New Dimensions: An Evening of Sound Paintings Review

The New Dimensions concert on the 28th of April offered a sampling of American works in a traditional form: the three-movemnt orchestral piece variously termed suite, triptych or symphony. The three composers, Dan Welcher, Steve Rouse and Richard Danielpour, all exhibited an interest in painting with musical colors and all included evocative descriptive phrases in their titles or movement headings. But despite those similarities, three distinct voices were heard.

The Louisville Orchestra, led with vigorous precision by Robert Franz, played with accuracy, conviction and clarity. Considering the importance of the New Dimensions concerts, the turnout at Margaret Comstock Concert Hall at University of Louisville ought to have been larger. The audience that did show, however, was rapt and appreciative.

The program opened with Dan Welcher's Prairie Lights: Three Texas Watercolors of Georgia O'Keeffe. (Conductor Franz explained to the audience that the three watercolors which inspired the 1985 musical work, Light Coming on the Plain, Canyon with Crows, and Starlight Night, were not really by O'Keeffe). In Welcher's piece the three movements were run together into one, so the divisions were not perceptible to the audience. The most memorable part of his work was the last section, in which repeated chords on the piano represented the stylized stars in the night sky of the origional watercolor. Near the very end, the composer created a confetti salad of glittery sound which was pretty but glib. Throughout, the musical materials tended to be bland, although the composer demonstarted an impressive transparency and command of color.

A far stronger profile was cut by Steve Rouse's Symphony No. 2, which received its world premiere performance. The movement subtitles by Rouse, a composition professor at University of Louisville, were tersely apt. The first movement, "Fanfare-Polka," pitted two ideas against each other, one an aggressive brass fanfare, and the other a grotesque, humorous dance which brought an audible chuckle from at least a few listeners. The two ideas competed more and more overtly, working up to a savage climax. The movement as a whole displayed a muscular style immediately identifiable as Rousian, with no apologies necessary for the debt to Stravinsky. The second movement, "Clouds in Slow Water,:" was also typical of its composer, who excels at creating a feeling of suspension in slow movements. Here water and clouds were evoked, not with the fuzzy formulas of recycled Impressionism, but with shrewd reflection on the sheer weight of water vapor in immense clouds.

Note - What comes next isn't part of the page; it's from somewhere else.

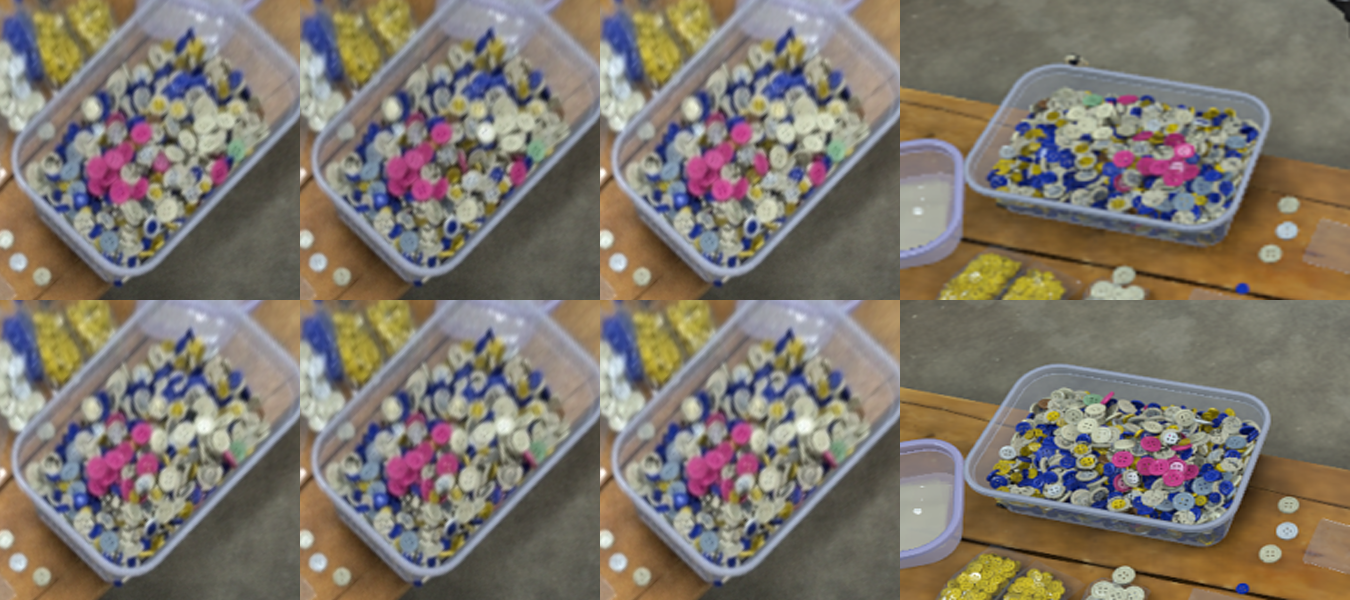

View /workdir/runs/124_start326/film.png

Rouse is not afraid to emphasize the architecture of clouds, but this is not the rock-solid, static architecture familiar from the traditional literature of functional tonality, but architecture in motion, reflected in shifting water. There was something clean about this music, and impersonal, like forces of nature stripped of anthromorphism. The last movemnt, "Radiant Edge," certainly had an edge to it, even to the point of violence. It rounded out the whole symphony to an arch.

The last work, The Awakened Heart, by Richard Danielpour, was the most traditional of the evening. Danielpour demonstrates a commitment to humanist values, and his music affirms the value of the individual personality.

Accordingly, his music suggested narrative. Themes were transformed in an almost Lisztian manner without losing their identity. The style, which included enough polyrhythmic chromatic gestures and colorful textures to furnish the work with contemporary credentials, was nonetheless romantic in its basic impulse. The first movement, "Into the World's Night," featured a theme that appeared in a fully fleshed-out diatonic guise; the composer risked a nostalgic lyricism that lodged the theme in the memory like a popular song "hook." The theme returned in various guises throughout the first movement and in the last as well. The second movement, "Epiphany," threaded a chorale through musical adventures, some of them harrowing. The chorale returned in the last movement, "My Hero Bares His Nerves," which rapidly ranged through permutations of previous themes, including festive, folk-like ostinatos, and lurched to an end on a surprising E-flat major chord.